-Anda, mamá, canta algo para avergonzarnos.

Mi adolescente es adorable cuando quiere. Sabe que a mí me ponen un karaoke y me vuelvo loca. Un hijo adolescente, por definición, se avergüenza de ti (si no, o no es tu hijo o no es adolescente). Un hijo adolescente, insisto, hace tiempo que te prohibió ir al cole a la salida, y cuando te empeñas en recogerle por la noche después de una quedada con amigos te cita dos manzanas más allá, no sea que lo sorprendan con su madre y pierda muchos enteros en su prestigio social.

Yo, por mi parte, me avergüenzo de ella cuando me ofrece un recital de grosería para el público en general. Y pone los codos en la mesa en la comida, y moja la salsa de la fuente principal en un restaurante, o ensaya ácidos comentarios para probar la resistencia de mi cariño. A veces la ira no te deja ver el bosque. Ella sólo necesita una certeza. La de que haga lo que haga voy a aceptarla, a quererla. Pero como esa frase no está en su argot por razones hormonales, opta por el lanzamiento de misiles y, si me pilla descansada, consigue su objetivo: tranquilizar el hormiguillo vital. Sentir que hay madre para rato y que puede sacar a pasear su furia para replegarla cuando se le pasa el subidón rebelde.

Seguridad Social

Todo esto viene a que ayer hubo karaoke en casa de J. y M., los amigos más generosos que uno pueda imaginar. Y la culpa fue de la lluvia obstinada que aquí llaman orbayu y de un plan de río y canoas que hubo que abortar para no ahogarnos en grupo y salir en el Telediario. Tras la paella y los tintos de verano comenzaron a sonar los acordes de toda la pachanga que ha alfombrado nuestra vida (y la de nuestros abuelos, si me apuras). Cuarentones y cincuentones movimos las caderas al ritmo de Rafael, Elvis Presley, Sabina o Rocío Jurado. Y cuando los hombres dejaron de chupar micrófono, mi amiga F. y yo tuvimos nuestro momentazo. ¿El tema? “Chiquilla”. Un hit parade del grupo Seguridad Social con una letra bien profunda:

“Tengo una cosa que me arde dentro,
que no me deja pensar en nada
ay! que no sea de esa chiquilla
y de su mirada.

Y yo la miro…
Y ella no me dice nada…

Pero sus dos ojos negros
se me clavan como espadas.
Pero sus dos ojos negros
se me clavan como espadas…”

F. y yo movíamos nuestras pelvis con desenfreno, mientras mi ado bostezaba sin apartar la mirada de su teléfono. Estábamos tan motivadas que no caímos en lo que desafinábamos, pero mi tercera hija se ocupó de registrarlo en un video que en breve lo petará en YouTube: “Señoras haciéndose las juveniles con una canción de grupo prehistórico del que no teníamos noticia”

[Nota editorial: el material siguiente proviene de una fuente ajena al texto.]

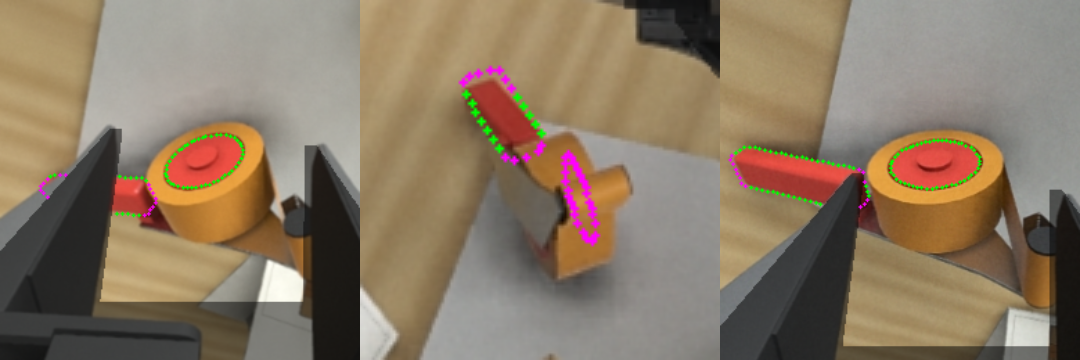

Por la noche me fui a la cama tarareando el tema, y no me podía dormir. Volví al año 1991. Cuando mi adolescente no existía ni como proyecto y las caderas servían mayormente para bailar sin recato. Pensé que uno es lo que ha bailado, la música que recuerda dos décadas después. La sensación excitante de dejarse llevar por un estribillo que no olvidas y que te sorprende una tarde de orbayu con paella, amigos y un karaoke capaz de llevarte a “atravesar el tiempo sin documentos”. Con la misma alegría adolescente, desatada y salvaje de entonces.

“Que las palabras se quedan cortas
para decir todo lo que siento,
pues mi chiquilla es lo más bonito
del firmamento.

Y yo la miro…
Y ella no me dice nada…

Pero sus dos ojos negros
se me clavan como espadas.
Pero sus dos ojos negros
se me clavan como espadas.

Y yo la quiero…
Como el sol a la mañana…”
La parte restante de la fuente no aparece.